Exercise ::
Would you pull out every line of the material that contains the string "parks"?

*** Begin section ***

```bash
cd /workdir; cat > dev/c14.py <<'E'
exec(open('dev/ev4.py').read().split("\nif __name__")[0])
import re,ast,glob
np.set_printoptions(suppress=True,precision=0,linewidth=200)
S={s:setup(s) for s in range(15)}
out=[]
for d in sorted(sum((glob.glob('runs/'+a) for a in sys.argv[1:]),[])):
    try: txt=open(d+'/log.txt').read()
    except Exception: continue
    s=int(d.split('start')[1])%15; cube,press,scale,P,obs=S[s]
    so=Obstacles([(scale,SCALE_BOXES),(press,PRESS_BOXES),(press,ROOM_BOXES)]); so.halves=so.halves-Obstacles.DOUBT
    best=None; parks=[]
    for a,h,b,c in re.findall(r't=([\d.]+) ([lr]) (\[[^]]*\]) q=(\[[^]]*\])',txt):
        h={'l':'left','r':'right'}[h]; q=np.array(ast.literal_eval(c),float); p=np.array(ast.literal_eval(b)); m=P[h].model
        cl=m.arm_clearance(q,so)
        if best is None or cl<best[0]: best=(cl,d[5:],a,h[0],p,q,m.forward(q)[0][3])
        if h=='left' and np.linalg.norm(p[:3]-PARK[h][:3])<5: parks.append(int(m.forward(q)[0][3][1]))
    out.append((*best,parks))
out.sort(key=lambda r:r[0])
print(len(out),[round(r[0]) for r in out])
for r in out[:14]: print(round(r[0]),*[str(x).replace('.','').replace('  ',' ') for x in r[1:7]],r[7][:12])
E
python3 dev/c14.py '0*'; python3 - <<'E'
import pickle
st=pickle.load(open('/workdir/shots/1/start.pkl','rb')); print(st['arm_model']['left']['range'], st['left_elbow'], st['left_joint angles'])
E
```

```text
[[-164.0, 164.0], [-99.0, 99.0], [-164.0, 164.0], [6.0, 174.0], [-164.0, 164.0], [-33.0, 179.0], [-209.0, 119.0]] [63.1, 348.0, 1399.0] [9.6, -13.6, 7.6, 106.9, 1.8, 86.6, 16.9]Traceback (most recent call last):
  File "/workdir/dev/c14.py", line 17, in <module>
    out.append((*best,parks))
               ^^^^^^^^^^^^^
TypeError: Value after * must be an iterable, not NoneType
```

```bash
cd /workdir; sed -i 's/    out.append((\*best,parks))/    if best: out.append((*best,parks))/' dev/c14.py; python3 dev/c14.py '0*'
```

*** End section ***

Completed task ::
    best=None; parks=[]
        if h=='left' and np.linalg.norm(p[:3]-PARK[h][:3])<5: parks.append(int(m.forward(q)[0][3][1]))
    out.append((*best,parks))
    out.append((*best,parks))
cd /workdir; sed -i 's/    out.append((\*best,parks))/    if best: out.append((*best,parks))/' dev/c14.py; python3 dev/c14.py '0*'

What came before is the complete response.